The runners ranged in age from 16 to 83, and had body mass indices spanning from 14.3 to 45.4. But no matter participants’ age, weight or sex — or whether they ran only a narrow range of distances or runs of varying lengths — the same pattern showed up in the data repeatedly.
Researchers have thought that running was performance-driven, says Melissa Thompson, a biomechanist at Fort Lewis College in Durango, Colo., who was not involved in the new study. This new research, she says, is “talking about preference, not performance.”
Most related research, Selinger says, has been done in university laboratories, with study subjects who are generally younger and healthier than the general population. By using wearable devices, the researchers could track many more runs, across more real-life conditions than is possible in a lab. That allowed the scientists to look at a “much broader cross section of humanity,” she says.
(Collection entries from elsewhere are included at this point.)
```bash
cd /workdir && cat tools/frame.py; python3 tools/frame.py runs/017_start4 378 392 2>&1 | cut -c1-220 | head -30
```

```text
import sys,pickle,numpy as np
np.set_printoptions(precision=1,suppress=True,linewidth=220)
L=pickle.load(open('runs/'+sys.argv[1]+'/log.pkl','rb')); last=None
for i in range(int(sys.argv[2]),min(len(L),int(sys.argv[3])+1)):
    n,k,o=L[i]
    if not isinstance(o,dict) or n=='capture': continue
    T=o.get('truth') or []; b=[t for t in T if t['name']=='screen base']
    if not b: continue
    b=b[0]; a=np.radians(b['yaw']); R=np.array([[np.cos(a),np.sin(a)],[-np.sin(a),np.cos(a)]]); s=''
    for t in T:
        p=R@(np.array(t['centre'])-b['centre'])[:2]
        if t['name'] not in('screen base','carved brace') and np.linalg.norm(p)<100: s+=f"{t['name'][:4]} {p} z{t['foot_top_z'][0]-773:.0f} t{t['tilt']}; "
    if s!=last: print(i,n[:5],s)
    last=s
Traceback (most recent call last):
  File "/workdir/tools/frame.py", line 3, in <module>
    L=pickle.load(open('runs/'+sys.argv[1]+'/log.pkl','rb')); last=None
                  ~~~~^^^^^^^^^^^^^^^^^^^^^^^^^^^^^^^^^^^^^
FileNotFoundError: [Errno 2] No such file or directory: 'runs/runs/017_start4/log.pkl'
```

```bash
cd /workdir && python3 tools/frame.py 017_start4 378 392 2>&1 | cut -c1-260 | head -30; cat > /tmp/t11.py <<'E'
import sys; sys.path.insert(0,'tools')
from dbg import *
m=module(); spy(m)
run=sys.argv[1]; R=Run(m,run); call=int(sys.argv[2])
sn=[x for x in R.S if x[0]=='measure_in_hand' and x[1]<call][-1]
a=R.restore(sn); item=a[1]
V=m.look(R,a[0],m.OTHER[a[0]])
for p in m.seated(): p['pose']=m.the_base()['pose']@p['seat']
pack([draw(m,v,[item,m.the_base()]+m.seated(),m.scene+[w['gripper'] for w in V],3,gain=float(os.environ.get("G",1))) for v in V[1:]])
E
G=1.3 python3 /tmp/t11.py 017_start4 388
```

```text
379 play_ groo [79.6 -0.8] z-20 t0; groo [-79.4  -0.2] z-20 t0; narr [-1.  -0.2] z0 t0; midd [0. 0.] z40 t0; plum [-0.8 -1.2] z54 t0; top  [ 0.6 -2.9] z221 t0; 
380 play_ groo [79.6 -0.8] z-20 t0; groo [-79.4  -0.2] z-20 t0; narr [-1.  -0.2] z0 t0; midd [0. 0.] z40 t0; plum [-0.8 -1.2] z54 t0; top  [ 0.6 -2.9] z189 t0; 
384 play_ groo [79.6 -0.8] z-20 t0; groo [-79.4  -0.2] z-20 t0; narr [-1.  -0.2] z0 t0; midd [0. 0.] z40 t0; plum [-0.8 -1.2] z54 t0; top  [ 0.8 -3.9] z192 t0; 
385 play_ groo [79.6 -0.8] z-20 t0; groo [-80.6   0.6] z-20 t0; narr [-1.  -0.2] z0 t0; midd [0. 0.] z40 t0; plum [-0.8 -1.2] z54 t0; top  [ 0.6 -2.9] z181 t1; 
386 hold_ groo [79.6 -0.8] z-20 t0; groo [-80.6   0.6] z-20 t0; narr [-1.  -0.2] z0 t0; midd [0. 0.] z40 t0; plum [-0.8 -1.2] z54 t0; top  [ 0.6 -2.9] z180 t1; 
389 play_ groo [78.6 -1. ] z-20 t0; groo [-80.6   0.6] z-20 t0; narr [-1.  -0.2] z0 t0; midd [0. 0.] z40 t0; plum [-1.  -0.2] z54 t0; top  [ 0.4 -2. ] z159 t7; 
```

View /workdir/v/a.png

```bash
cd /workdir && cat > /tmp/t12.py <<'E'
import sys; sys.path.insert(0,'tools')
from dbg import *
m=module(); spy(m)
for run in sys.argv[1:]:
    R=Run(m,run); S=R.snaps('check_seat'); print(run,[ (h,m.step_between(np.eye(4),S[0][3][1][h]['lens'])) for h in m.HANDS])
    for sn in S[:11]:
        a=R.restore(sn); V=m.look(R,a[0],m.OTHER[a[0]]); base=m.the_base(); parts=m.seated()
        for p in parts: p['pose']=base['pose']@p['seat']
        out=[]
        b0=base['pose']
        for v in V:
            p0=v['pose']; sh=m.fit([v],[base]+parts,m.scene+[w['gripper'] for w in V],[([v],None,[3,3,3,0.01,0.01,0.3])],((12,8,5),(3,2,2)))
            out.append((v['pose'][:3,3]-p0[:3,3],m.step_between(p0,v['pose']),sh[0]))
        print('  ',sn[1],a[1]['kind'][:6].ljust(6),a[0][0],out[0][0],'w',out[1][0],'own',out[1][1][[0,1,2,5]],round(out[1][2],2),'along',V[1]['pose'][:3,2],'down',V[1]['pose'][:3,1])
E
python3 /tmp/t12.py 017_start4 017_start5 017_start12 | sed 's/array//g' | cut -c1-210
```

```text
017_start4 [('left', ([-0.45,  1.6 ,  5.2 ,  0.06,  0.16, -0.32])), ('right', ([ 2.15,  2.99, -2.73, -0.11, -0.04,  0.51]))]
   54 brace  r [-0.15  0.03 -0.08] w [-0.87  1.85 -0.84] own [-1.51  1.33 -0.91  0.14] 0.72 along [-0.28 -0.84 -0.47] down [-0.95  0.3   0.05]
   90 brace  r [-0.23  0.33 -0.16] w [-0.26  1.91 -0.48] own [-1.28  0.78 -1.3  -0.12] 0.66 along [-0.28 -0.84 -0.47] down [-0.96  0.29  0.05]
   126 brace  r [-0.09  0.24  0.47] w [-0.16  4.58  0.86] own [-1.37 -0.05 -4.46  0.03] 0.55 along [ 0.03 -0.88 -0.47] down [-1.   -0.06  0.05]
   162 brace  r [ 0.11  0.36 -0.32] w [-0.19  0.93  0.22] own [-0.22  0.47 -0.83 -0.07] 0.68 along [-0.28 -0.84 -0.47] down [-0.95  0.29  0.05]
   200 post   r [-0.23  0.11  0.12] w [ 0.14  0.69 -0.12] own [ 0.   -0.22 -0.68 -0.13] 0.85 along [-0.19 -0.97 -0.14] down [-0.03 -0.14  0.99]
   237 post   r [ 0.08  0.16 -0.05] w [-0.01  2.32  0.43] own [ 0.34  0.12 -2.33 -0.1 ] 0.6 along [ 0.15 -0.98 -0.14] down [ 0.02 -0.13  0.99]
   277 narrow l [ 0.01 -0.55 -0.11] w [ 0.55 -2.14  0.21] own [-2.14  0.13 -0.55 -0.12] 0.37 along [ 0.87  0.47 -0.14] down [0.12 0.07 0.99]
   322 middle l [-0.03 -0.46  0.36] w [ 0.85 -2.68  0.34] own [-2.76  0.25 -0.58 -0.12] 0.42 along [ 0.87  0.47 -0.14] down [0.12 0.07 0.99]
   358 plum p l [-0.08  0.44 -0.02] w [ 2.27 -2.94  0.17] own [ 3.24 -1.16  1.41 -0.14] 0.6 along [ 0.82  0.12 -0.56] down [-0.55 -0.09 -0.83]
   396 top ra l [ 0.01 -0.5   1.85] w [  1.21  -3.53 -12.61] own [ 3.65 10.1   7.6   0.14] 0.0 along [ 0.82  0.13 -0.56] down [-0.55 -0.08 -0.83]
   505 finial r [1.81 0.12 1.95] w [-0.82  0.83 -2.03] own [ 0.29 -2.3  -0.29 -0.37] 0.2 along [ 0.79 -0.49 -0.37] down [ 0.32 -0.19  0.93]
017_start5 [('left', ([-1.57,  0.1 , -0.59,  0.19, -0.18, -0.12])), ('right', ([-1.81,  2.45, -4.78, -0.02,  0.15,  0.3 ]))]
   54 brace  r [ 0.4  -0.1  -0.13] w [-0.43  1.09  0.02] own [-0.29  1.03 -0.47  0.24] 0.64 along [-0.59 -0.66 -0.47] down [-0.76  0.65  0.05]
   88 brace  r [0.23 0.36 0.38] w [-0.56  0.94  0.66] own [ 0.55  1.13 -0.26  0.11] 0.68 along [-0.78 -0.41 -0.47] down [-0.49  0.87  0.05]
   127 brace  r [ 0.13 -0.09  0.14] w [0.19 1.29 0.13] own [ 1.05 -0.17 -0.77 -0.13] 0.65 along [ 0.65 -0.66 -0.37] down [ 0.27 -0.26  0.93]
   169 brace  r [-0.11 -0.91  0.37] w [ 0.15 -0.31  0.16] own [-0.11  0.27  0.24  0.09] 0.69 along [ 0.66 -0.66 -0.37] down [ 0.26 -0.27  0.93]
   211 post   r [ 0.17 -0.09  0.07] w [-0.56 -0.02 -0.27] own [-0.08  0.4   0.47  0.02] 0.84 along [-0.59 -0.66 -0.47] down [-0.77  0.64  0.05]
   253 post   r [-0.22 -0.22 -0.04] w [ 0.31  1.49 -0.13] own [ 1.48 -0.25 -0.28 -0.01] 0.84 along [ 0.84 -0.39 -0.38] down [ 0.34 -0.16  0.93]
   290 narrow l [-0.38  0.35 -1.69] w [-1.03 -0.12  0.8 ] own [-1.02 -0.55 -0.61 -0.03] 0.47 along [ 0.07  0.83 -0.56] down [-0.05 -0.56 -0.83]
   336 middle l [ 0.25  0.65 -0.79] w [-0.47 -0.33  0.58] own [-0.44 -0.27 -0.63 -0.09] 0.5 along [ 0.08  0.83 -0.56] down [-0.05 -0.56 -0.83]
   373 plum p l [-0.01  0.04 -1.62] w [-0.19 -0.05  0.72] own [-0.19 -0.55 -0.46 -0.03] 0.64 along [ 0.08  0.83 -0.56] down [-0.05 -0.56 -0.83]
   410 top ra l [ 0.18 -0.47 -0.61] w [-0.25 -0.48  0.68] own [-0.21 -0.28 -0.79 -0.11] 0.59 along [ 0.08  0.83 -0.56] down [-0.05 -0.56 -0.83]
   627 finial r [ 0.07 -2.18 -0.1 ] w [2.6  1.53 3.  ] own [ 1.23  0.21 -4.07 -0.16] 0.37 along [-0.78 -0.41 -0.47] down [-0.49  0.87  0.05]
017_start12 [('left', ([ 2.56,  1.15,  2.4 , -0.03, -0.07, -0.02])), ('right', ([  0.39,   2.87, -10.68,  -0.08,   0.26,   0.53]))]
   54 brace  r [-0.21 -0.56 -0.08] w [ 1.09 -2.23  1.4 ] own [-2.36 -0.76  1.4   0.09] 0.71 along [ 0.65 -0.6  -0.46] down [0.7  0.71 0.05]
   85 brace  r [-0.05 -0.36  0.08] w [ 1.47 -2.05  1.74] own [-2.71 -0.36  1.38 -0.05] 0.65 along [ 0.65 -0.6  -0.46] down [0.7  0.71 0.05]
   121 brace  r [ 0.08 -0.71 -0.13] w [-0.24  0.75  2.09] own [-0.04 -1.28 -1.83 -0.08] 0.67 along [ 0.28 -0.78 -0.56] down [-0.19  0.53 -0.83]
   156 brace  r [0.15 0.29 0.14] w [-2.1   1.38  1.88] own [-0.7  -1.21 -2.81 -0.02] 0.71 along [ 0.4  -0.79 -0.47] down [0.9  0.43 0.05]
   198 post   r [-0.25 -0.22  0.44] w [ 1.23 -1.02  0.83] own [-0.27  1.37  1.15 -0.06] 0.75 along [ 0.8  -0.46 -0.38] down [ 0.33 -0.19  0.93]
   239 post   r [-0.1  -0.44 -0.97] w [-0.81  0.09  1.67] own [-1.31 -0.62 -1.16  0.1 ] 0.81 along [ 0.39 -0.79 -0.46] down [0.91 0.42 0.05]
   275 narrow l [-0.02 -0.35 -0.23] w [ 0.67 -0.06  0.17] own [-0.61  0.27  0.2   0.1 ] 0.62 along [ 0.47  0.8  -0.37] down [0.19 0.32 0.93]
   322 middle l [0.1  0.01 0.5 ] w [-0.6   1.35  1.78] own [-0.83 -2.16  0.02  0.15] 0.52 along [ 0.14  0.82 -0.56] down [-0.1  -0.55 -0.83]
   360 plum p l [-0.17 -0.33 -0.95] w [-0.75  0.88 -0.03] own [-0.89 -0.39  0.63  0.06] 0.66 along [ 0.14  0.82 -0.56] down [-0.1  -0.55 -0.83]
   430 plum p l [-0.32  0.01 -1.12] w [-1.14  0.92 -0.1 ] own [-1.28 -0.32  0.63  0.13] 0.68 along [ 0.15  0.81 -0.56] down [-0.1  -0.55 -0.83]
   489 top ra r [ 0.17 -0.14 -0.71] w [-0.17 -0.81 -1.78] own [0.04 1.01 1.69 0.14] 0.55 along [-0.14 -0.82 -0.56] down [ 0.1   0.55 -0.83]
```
Treadmill tests measuring energy use at different paces with people representative of those included in the fitness tracker data were used to determine optimum energy-efficient speeds.
Because the study includes a wide range of conditions and doesn’t control for things like fasting before running, it’s messier than data gathered in labs. Still, the sheer volume of real-world runs recorded by the wearable devices supports a convincing general rule about how humans run, says Rodger Kram, a physiologist at the University of Colorado Boulder not involved with the study. “I think the rule’s right.”
The results don’t apply to very long runs when fatigue starts to set in, or to race performance by elite athletes or others consciously training for speed. And a runner’s optimum pace can change over time, with training or age for instance.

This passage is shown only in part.